Miss Tolerance put it aside as, at that moment, Ted returned Keefe just behind. The porter carried a large tray with cheese, bread, several small pies, a pitcher of milk and, in state on a china plate, the requested beefsteak.

“Thought as how the young’uns might like something to eat after their exertions, miss.”

“Very well thought of, Keefe.
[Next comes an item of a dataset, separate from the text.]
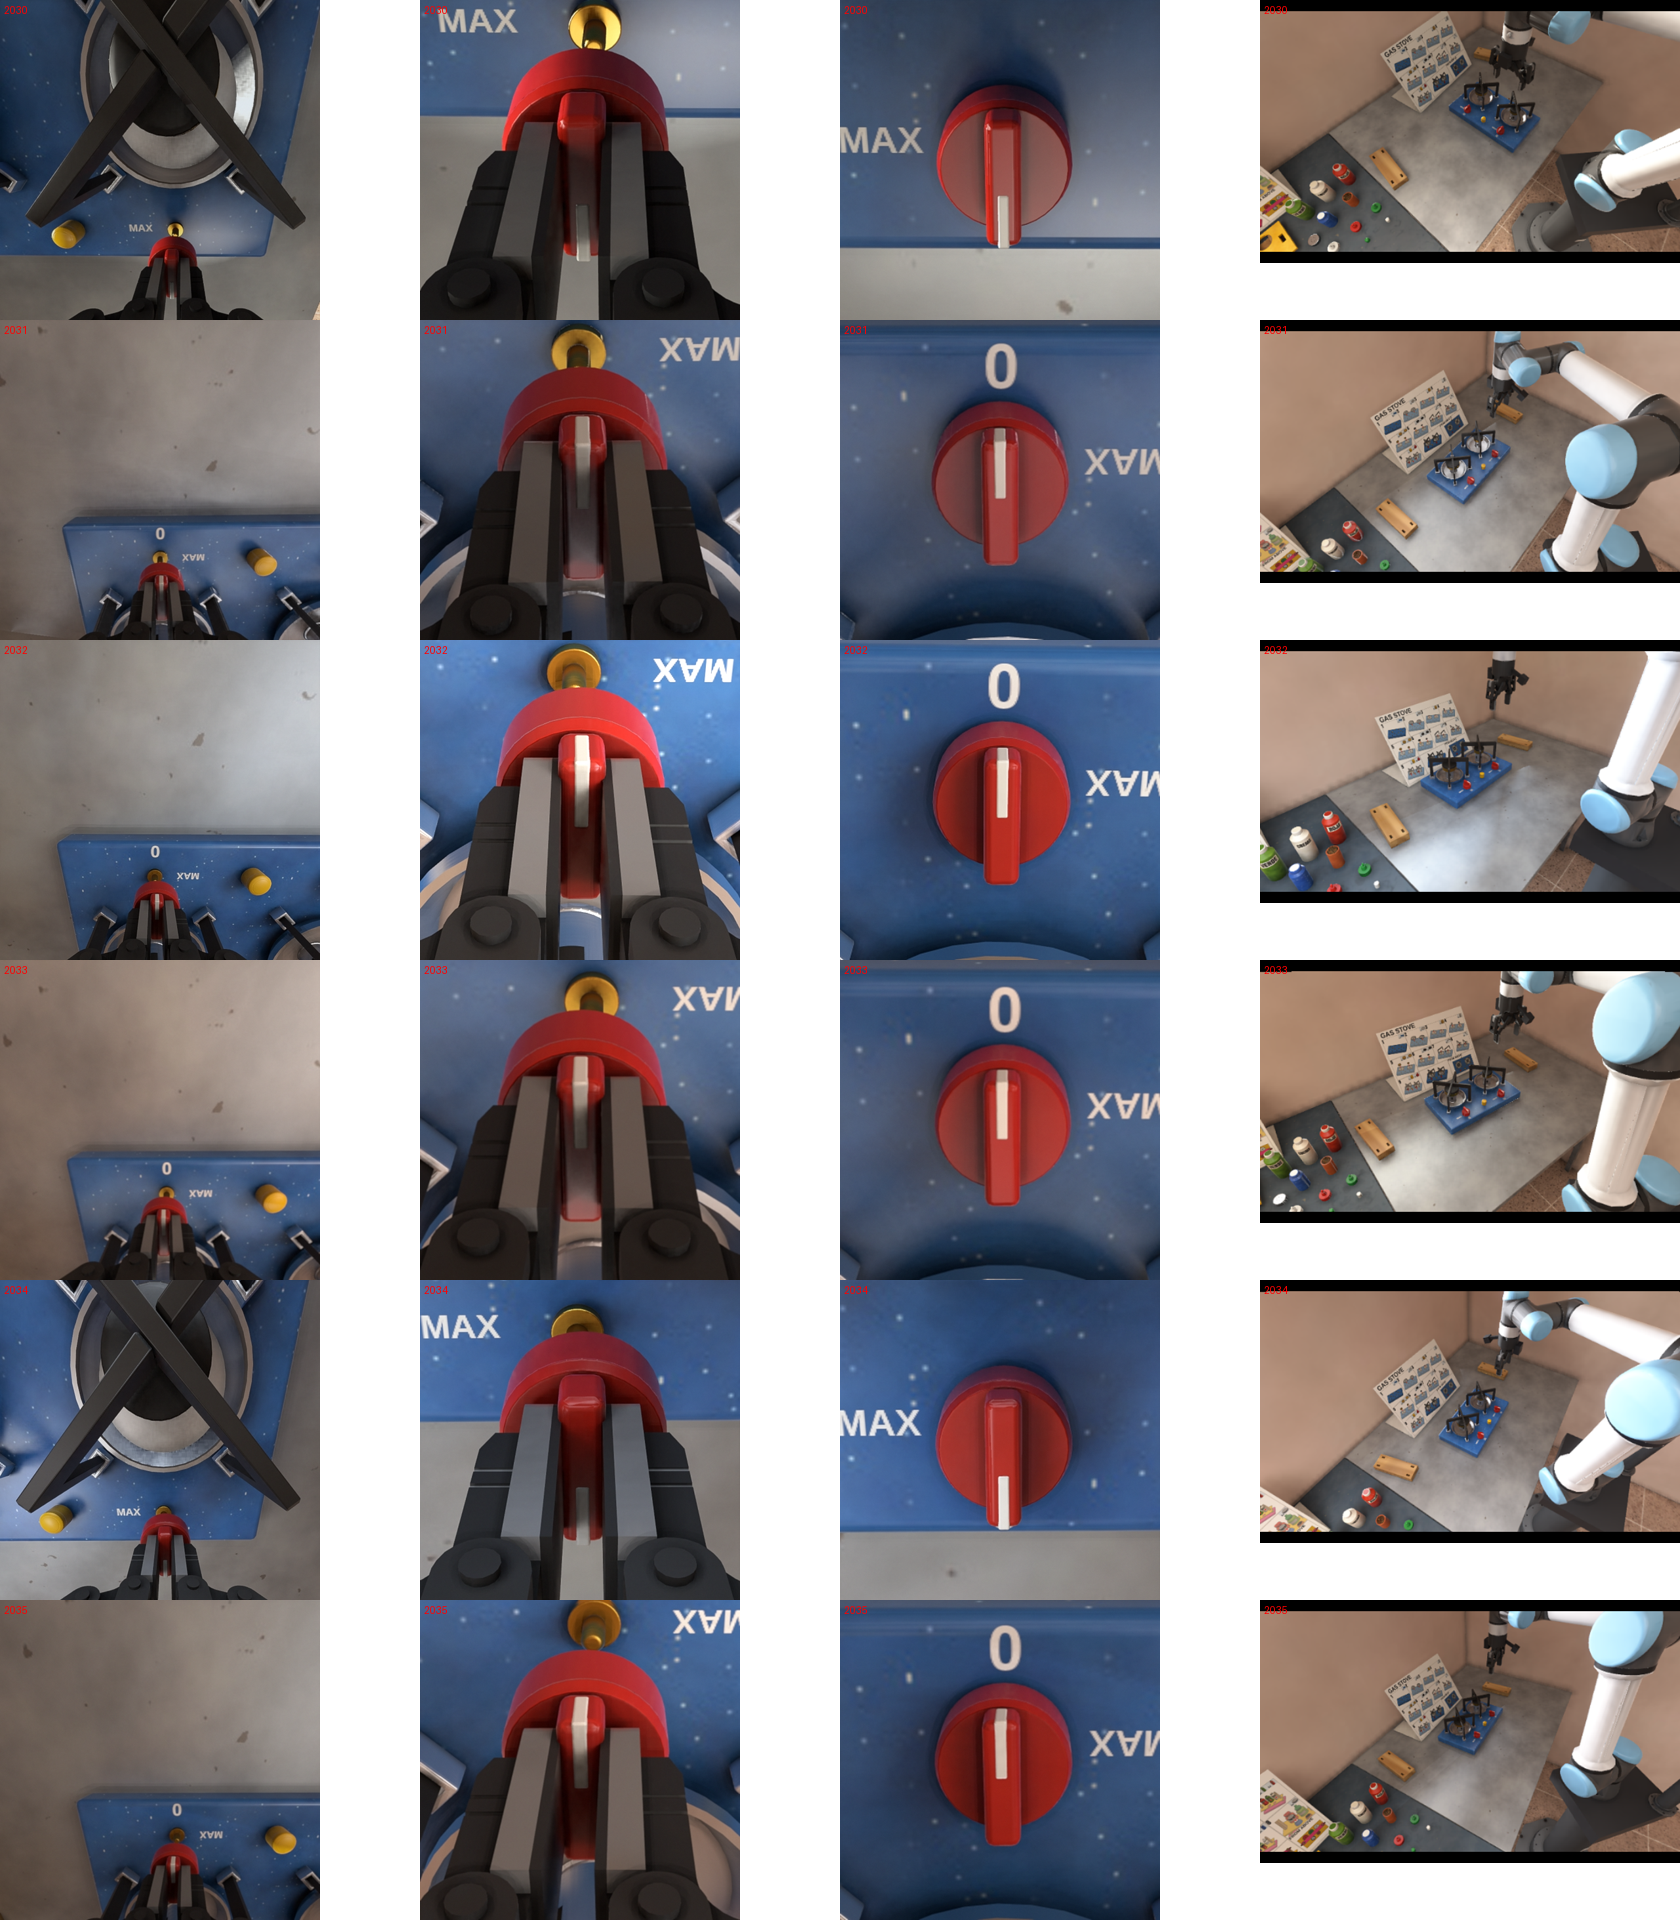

I thank you.” It was clear that a bond of some sort had been forged between the porter and her spies. Miss Tolerance put aside the stained rag, having done as much for Bart as she could, and offered him the steak, which he clapped to his face at once.

“Please eat, boys,” Miss Tolerance urged.

It was not to be thought that any conversation might be had while the youngsters applied themselves to their meal. Bart’s wound began to bleed again as he ate, and it was all Miss Tolerance could do to keep the gore from mixing with his milk and meat pie. She took the food from his hands, bound his crown in a rakish bandage, then let him reunite with his meal.

“You may tell your fellows you were a hero today. And you as well,” she told Ted. “For fetching Mr. Keefe.”

Ted, crumbs of cheese adhering gummily to his teeth, grinned. “Best adventure I ever ‘ad, miss.”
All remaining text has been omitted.